Hay cosas que, por diversos motivos, van desapareciendo de nuestras vidas y se convierten en objeto de olvido o de nostalgia. Por ejemplo, los escarabajos, las peonzas, los botijos y las huchas. ¿Por qué ocurre esto, porque, de pronto dejan de sernos útiles y se pierden? El motivo no es caprichoso. Existen razones ocultas que nos hablan de nuestros gustos, de los hábitos culturales, de las expectativas. En el fondo la desaparición de estos objetos nos da pistas del pulso sociológico y moral de nuestra sociedad.
Me centraré en el último objeto citado, la hucha. Los que tenga algo más de la cuarentena recordarán que era un objeto cotidiano y frecuente, sobre todo para el uso de los niños. Cada cual tenía una para ir ahorrando las pesetillas (y fracciones de pesetas) que se iban cogiendo. La había de muchos formatos: de lata, la que tenía forma de cerdito, la que eran de cerámica y se rompían al final del proceso. Los bancos y cajas de ahorros aprovechaban esta costumbre, regalando huchas, que ellos mismos abrían para engrosar la “libreta” del niño ahorrador.
Pero todo esto pertenece al pasado. ¿Por qué? ¿Por qué el ahorro deja de verse como una virtud y, por tanto, deja de ser un hábito deseable y valorado socialmente? Apunto varias razones.
La primera, porque confiamos en que el Estado nos lo resolverá todo en un momento dado. La creencia del hombre antiguo en un Ser trascendente o en una Providencia que movía los hilos de su vida, se sustituye por la creencia en el Estado, del que esperamos que provea en los momentos de dificultad, cuando falta la salud, cuando nos vemos sin trabajo, cuando necesitamos cualquier servicio, subvención o ayuda. ¿Para qué ahorrar si se nos garantiza unos “servicios mínimos” de calidad de vida desde la cuna a la sepultura?

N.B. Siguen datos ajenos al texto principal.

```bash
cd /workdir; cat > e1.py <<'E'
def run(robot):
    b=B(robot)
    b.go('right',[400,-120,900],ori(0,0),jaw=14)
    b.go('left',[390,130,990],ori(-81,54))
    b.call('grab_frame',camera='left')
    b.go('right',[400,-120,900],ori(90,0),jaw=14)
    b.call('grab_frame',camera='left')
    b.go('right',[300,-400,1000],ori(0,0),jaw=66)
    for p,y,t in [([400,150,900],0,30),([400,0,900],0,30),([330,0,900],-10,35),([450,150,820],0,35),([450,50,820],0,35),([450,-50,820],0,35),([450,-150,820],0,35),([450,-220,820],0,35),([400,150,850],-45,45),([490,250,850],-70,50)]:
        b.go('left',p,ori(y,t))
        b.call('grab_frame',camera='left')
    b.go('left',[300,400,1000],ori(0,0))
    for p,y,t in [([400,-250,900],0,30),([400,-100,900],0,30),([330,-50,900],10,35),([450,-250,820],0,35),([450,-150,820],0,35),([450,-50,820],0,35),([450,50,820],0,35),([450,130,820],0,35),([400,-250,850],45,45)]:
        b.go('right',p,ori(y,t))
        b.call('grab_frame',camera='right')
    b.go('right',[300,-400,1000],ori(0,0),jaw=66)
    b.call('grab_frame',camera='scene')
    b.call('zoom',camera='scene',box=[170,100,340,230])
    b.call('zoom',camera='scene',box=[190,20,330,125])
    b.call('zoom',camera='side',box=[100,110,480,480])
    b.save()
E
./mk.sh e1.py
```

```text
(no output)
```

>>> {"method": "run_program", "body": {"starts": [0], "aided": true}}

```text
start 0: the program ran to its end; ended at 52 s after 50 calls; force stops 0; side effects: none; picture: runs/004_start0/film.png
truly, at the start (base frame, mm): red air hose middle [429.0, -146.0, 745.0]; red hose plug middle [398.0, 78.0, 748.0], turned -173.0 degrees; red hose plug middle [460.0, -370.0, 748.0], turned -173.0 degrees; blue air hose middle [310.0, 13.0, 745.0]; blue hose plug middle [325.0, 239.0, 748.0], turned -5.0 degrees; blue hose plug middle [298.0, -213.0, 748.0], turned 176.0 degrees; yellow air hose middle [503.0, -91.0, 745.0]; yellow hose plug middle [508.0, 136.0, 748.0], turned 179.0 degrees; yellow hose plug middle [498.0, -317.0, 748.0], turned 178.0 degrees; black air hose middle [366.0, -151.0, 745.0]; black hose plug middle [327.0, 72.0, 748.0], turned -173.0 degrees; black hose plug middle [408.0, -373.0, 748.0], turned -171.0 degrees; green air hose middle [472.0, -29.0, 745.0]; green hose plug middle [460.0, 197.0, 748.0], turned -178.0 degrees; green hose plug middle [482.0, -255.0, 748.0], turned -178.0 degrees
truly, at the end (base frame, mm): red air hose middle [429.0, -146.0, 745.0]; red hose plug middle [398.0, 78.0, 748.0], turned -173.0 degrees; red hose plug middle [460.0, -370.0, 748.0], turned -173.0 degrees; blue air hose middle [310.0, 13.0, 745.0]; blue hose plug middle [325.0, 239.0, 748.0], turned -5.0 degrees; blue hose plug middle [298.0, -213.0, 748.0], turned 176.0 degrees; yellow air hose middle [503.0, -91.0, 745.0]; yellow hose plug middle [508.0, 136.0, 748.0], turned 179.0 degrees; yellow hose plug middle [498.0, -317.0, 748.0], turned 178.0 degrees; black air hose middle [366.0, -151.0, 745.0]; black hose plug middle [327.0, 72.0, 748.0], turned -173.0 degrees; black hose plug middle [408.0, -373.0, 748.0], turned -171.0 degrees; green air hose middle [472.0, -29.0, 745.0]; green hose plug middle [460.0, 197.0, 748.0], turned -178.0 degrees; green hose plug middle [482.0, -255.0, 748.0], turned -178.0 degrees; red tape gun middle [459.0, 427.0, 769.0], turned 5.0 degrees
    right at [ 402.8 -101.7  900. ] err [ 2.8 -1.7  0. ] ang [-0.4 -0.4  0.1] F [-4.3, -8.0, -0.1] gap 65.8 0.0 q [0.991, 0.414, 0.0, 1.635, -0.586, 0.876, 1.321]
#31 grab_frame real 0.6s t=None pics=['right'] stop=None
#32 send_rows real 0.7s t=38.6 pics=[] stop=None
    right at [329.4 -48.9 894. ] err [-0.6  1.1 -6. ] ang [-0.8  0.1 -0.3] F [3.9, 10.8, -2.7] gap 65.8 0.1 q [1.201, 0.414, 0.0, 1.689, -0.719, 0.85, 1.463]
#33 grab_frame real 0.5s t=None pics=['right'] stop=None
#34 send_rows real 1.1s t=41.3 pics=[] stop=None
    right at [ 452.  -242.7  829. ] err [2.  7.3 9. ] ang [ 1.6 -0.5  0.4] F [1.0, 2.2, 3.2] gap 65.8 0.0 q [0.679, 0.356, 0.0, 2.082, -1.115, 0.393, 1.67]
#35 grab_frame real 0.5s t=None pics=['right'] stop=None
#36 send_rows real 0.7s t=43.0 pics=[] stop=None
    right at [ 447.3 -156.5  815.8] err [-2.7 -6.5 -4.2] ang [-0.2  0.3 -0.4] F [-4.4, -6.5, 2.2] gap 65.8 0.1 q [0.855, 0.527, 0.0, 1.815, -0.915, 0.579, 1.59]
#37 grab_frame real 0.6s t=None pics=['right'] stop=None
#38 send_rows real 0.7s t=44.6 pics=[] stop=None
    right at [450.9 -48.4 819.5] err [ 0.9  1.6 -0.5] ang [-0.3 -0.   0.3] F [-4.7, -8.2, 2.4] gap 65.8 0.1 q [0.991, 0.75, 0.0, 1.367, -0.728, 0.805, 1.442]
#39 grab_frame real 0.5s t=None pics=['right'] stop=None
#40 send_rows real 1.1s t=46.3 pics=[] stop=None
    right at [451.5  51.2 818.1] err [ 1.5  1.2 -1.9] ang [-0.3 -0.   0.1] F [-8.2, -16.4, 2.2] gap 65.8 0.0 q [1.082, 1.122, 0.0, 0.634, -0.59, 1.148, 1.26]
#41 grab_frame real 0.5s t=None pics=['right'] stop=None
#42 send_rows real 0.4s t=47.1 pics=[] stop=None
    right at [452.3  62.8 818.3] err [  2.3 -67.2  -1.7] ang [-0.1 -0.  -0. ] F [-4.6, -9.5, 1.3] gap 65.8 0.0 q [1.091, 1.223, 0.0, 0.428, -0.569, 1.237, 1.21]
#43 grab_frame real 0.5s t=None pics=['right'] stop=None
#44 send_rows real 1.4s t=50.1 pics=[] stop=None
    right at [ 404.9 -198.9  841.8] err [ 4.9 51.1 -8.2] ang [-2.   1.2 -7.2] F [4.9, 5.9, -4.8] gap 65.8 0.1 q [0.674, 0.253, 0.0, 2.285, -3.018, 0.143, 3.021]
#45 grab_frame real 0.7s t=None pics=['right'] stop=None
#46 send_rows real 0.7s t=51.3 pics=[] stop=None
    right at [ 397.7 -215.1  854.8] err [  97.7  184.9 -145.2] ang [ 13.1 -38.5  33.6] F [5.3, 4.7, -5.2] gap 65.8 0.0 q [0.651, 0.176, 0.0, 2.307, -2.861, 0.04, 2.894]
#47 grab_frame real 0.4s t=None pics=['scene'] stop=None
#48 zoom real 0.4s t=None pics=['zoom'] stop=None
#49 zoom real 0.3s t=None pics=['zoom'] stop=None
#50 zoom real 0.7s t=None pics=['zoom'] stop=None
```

La segunda causa es la intensificación de lo que yo llamaría un sentido hedonista de la vida y la creencia en que la rueda de la Fortuna puede cambiar en cualquier momento su dirección. Hay que disfrutar el hoy y no hacer demasiados planes para el futuro. Un futuro que ni siquiera sabemos si existirá. Metidos en esta vorágine, en esta prisa por consumir y disfrutar, el ahorro es un puro contrasentido.
Esto, que parece un mero cambio de costumbres, transforma profundamente la realidad económica y hace difícil no sólo el ahorro sino cualquier proyecto económico a medio plazo que suponga un esfuerzo sostenido, Invertir esta situación supondría pasar de la mentalidad confiada (en el Estado) y hedonista a una más previsora y dispuesta al sacrificio. Cambiar de costumbres, de valores… ¡Qué difícil!